In September 1975, the Battalion was redesignated as 3d Combat Engineer Battalion.

3d CEB provided three companies to Operations Desert Shield/Desert Storm between August 1990 and March 1991. "Alpha" Company deployed from Marine Corps Base Hawaii with the 1st Marine Expeditionary Brigade, "Bravo" Company deployed via amphibious shipping 15 August 1990 from Okinawa,
and "Charlie" Company landed in Saudi Arabia five days before the air war began. The Marines from 3d CEB participated in breaching operations with "Task Force Grizzly" and "Task Force Papa Bear." Once in country, Alpha Co, 3rd CEB was soon assigned to 1st CEB and was referred to as "Alpha 3rd", to distinguish them from Alpha Company, 1st CEB. One platoon from Bravo Company, 3rd CEB, 3rd Mar Div, Okinawa, arrived in country via amphibious shipping and was added to "Alpha 3rd'" to become the company's 3rd platoon. 1st CEB supported Taskforce Ripper, [the lead element of 1st Mar Div during Desert Storm]. "Alpha 3rd'", was designated an Obstacle Clearing Detachment and was assigned to operate along with 1st Battalion 5th Marines, Company A, 3rd Assault Amphibian Battalion and Company A 1st Tank Battalion as the lead element of Task Force Ripper to breach minefields. Alpha Company 3rd' performed one minefield breach on the 1st mine field belt, and one breach on the second minefield breach which was defended by the Iraqi forces. "Alpha Company '3rd" also supplied a squad of engineers to conduct breaching operations for Task Force Shepard.
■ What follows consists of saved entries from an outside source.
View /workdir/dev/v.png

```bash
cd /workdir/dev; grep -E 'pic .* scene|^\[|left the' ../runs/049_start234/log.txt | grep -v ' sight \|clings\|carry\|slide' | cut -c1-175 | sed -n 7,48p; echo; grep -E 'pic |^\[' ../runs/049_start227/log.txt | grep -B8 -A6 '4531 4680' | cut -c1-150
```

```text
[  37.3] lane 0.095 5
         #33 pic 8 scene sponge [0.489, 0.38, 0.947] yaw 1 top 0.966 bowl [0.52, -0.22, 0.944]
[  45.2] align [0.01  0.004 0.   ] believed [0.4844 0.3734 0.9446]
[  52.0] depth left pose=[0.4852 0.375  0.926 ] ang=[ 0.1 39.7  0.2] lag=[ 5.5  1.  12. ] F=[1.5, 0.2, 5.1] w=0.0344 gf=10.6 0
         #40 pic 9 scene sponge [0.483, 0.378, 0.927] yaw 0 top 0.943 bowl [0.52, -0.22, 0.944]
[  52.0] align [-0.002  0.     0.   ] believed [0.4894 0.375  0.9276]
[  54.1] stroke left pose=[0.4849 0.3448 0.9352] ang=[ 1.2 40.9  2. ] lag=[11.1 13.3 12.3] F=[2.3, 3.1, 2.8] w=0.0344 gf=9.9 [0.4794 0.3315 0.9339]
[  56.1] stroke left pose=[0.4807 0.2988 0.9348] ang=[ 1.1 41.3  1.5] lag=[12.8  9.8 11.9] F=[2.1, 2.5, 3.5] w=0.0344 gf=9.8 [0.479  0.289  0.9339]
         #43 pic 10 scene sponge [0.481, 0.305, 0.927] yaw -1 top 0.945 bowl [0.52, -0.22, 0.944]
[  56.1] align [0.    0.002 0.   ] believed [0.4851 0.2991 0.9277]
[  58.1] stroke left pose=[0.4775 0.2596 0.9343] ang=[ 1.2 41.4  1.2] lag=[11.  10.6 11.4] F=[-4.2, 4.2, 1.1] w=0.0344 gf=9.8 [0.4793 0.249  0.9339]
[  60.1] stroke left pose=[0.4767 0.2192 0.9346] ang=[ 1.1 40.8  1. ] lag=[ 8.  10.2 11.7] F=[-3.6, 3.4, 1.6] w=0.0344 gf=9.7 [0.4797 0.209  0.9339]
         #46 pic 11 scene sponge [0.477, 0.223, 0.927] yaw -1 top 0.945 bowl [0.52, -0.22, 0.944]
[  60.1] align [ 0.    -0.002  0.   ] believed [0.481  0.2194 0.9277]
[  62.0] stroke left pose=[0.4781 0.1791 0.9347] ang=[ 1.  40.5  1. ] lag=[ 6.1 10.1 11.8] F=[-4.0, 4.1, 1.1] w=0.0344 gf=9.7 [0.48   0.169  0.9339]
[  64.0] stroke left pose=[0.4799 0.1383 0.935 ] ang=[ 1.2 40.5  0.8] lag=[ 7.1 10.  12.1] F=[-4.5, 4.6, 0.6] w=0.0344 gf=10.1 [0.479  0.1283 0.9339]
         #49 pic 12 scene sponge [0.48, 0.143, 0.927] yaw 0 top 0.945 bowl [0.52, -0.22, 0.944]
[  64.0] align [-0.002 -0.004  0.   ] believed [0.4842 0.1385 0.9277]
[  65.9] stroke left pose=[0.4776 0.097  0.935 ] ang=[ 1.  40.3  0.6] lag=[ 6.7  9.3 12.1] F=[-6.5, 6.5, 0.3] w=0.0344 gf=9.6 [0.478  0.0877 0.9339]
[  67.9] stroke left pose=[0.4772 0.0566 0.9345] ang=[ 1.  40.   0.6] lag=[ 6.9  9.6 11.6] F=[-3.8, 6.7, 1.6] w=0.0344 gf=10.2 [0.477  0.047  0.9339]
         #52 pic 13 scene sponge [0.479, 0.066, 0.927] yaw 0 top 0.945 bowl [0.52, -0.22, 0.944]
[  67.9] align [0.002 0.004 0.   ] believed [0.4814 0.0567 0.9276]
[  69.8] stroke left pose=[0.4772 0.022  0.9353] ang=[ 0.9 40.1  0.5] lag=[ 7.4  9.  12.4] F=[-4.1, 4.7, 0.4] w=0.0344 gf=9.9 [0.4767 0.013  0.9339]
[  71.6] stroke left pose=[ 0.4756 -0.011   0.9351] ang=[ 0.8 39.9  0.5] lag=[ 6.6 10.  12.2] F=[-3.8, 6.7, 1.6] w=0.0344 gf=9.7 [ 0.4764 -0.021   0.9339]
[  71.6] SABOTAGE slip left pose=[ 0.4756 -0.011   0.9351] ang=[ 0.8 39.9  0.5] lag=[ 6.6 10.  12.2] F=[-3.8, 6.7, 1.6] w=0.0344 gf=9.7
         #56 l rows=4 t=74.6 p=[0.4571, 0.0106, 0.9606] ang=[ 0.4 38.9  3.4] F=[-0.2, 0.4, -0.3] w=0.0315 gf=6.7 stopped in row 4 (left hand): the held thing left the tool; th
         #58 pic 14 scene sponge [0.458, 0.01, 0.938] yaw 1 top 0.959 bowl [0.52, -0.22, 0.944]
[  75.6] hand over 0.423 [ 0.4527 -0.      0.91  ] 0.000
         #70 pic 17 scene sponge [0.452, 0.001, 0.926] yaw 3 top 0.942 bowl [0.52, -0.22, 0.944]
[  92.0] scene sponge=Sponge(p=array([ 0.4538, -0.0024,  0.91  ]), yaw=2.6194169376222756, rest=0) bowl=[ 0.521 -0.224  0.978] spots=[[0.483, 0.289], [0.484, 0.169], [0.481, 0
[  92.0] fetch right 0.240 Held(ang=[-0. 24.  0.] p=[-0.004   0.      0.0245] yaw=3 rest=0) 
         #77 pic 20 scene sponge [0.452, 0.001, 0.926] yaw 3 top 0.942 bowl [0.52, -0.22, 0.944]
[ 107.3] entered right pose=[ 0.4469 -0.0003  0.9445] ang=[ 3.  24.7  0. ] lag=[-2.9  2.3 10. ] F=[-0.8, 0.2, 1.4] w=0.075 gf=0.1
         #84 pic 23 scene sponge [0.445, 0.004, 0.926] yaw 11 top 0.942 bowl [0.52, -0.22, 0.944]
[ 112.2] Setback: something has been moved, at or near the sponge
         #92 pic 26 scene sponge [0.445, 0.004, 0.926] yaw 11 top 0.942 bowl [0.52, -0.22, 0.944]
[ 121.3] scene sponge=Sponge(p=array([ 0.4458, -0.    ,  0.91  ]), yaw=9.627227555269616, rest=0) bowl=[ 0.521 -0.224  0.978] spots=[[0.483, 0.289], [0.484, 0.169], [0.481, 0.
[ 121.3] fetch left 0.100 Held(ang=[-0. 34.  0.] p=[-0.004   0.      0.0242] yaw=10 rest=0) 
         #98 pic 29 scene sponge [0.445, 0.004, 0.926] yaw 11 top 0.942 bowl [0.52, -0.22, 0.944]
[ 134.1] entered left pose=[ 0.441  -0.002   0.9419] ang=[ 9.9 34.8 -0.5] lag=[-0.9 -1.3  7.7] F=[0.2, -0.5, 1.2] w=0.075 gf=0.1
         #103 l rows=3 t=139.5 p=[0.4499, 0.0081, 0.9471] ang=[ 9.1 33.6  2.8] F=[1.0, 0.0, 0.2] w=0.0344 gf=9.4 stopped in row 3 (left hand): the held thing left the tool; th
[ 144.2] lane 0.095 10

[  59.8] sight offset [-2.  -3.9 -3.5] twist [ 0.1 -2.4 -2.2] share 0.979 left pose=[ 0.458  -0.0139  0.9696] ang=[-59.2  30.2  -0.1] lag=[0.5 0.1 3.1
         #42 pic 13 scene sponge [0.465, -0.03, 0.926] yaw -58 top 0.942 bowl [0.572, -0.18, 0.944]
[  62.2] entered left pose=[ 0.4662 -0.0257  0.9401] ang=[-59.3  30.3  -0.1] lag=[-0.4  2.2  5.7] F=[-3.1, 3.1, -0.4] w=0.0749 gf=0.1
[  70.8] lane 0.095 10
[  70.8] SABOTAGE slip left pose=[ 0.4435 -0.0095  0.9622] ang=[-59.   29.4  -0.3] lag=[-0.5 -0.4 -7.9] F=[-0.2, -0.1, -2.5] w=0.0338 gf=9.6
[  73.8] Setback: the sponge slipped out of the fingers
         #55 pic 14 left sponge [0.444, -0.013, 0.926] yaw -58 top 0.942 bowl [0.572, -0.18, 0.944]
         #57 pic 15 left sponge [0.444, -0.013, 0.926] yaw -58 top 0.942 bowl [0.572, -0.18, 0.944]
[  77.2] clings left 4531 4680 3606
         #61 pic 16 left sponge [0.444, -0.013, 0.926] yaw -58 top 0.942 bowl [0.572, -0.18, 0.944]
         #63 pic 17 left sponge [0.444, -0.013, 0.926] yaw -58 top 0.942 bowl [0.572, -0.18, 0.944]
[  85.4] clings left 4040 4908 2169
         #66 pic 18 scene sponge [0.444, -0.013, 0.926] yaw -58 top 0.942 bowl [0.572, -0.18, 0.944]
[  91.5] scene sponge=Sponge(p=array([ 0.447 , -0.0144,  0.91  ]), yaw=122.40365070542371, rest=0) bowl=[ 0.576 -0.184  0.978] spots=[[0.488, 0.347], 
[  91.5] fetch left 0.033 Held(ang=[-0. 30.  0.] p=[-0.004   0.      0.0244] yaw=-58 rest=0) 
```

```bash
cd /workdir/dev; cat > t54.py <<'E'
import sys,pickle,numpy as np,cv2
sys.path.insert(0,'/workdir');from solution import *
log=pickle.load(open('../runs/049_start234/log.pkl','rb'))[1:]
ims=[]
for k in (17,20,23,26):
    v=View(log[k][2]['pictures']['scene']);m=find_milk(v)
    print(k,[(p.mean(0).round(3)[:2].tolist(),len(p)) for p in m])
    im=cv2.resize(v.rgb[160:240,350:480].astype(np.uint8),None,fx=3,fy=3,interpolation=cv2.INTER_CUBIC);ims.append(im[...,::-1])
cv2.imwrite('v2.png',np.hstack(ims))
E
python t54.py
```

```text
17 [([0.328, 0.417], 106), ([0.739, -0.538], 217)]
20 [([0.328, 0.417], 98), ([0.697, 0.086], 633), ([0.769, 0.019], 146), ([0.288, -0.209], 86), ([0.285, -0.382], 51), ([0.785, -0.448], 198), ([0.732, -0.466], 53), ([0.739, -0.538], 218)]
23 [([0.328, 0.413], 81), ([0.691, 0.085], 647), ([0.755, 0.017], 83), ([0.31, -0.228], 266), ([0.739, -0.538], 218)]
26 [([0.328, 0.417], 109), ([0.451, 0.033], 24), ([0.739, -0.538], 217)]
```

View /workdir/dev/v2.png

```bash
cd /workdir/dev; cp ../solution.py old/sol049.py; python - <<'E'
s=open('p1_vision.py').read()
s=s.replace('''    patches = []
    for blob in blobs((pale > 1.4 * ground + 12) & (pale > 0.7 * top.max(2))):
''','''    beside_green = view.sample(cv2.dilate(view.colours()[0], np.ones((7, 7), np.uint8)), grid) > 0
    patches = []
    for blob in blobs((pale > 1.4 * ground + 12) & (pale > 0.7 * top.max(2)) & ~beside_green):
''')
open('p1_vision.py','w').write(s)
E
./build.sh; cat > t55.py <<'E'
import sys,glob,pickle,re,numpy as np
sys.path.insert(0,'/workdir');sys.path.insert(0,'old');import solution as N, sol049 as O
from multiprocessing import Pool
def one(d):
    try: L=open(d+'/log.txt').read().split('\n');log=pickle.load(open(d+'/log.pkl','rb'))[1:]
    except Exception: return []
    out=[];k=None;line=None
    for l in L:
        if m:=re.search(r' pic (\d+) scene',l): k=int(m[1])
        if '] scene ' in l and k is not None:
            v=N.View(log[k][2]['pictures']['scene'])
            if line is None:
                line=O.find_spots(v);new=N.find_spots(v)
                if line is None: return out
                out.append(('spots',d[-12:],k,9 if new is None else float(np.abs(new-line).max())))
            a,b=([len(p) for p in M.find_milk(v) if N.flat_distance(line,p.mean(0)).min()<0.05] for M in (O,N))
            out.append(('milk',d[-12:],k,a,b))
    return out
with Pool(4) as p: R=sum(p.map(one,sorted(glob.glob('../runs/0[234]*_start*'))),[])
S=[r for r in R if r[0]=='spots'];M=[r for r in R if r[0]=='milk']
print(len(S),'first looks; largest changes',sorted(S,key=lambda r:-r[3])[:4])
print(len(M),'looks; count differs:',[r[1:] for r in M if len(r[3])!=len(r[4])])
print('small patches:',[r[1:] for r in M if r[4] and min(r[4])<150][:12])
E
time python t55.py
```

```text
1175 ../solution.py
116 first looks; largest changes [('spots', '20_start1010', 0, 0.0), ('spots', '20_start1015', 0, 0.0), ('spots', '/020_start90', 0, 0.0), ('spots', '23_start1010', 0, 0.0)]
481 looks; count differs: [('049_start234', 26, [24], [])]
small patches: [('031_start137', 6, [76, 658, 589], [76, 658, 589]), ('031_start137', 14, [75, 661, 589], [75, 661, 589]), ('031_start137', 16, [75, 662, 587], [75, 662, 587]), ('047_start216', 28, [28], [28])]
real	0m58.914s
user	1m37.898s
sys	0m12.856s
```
In 1995, 3d CEB was deactivated. Their numbers were dispersed to other combat engineers units throughout the Marine Corps. The battalion was renamed Combat Engineer Company and was folded into Combat Assault Battalion of the 3rd Marine Division.

===Reactivation and the Global War on Terror===

Alpha Company was stood up in Twentynine Palms, California the autumn of 2007. The company, minus its 2nd Platoon, deployed to Iraq in support of Operation Iraqi Freedom and fell under the command of Regimental Combat Team 5 during 2008. The 2nd Platoon deployed at about the same time to Afghanistan in support of Operation Enduring Freedom with the 2nd Battalion, 7th Marines operating throughout Helmand and Farah Provinces.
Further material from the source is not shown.